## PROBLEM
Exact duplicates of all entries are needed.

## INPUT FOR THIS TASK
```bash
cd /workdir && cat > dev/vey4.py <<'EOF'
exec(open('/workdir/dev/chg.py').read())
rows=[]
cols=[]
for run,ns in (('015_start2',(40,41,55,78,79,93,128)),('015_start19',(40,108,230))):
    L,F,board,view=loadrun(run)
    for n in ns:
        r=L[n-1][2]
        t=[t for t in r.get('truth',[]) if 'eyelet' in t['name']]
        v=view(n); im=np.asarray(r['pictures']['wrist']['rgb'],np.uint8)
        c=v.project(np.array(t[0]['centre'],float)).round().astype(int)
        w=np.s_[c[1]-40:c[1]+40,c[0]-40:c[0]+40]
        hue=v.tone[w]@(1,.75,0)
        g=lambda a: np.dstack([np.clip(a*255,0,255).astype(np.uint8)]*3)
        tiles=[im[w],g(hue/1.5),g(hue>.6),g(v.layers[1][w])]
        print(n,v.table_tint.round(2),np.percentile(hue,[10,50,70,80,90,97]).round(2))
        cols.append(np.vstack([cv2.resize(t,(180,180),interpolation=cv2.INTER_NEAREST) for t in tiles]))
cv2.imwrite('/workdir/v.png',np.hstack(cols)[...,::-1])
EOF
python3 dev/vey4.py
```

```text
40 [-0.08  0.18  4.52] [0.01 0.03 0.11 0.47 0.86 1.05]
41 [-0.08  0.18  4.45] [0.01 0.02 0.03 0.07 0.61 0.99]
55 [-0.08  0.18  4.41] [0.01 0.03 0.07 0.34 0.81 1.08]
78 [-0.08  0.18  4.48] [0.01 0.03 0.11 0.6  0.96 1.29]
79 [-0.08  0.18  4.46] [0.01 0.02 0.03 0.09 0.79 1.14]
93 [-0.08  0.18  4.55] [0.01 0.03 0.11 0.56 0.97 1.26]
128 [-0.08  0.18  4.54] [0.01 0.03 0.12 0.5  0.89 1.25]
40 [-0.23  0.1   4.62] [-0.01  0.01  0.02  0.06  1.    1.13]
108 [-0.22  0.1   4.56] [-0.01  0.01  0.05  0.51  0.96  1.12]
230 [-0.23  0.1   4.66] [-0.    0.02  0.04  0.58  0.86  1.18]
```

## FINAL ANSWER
```bash
cd /workdir && cat > dev/vey4.py <<'EOF'
exec(open('/workdir/dev/chg.py').read())
rows=[]
cols=[]
for run,ns in (('015_start2',(40,41,55,78,79,93,128)),('015_start19',(40,108,230))):
    L,F,board,view=loadrun(run)
    for n in ns:
        r=L[n-1][2]
        t=[t for t in r.get('truth',[]) if 'eyelet' in t['name']]
        v=view(n); im=np.asarray(r['pictures']['wrist']['rgb'],np.uint8)
        c=v.project(np.array(t[0]['centre'],float)).round().astype(int)
        w=np.s_[c[1]-40:c[1]+40,c[0]-40:c[0]+40]
        hue=v.tone[w]@(1,.75,0)
        g=lambda a: np.dstack([np.clip(a*255,0,255).astype(np.uint8)]*3)
        tiles=[im[w],g(hue/1.5),g(hue>.6),g(v.layers[1][w])]
        print(n,v.table_tint.round(2),np.percentile(hue,[10,50,70,80,90,97]).round(2))
        cols.append(np.vstack([cv2.resize(t,(180,180),interpolation=cv2.INTER_NEAREST) for t in tiles]))
cv2.imwrite('/workdir/v.png',np.hstack(cols)[...,::-1])
EOF
python3 dev/vey4.py
```

```text
40 [-0.08  0.18  4.52] [0.01 0.03 0.11 0.47 0.86 1.05]
41 [-0.08  0.18  4.45] [0.01 0.02 0.03 0.07 0.61 0.99]
55 [-0.08  0.18  4.41] [0.01 0.03 0.07 0.34 0.81 1.08]
78 [-0.08  0.18  4.48] [0.01 0.03 0.11 0.6  0.96 1.29]
79 [-0.08  0.18  4.46] [0.01 0.02 0.03 0.09 0.79 1.14]
93 [-0.08  0.18  4.55] [0.01 0.03 0.11 0.56 0.97 1.26]
128 [-0.08  0.18  4.54] [0.01 0.03 0.12 0.5  0.89 1.25]
40 [-0.23  0.1   4.62] [-0.01  0.01  0.02  0.06  1.    1.13]
108 [-0.22  0.1   4.56] [-0.01  0.01  0.05  0.51  0.96  1.12]
230 [-0.23  0.1   4.66] [-0.    0.02  0.04  0.58  0.86  1.18]
```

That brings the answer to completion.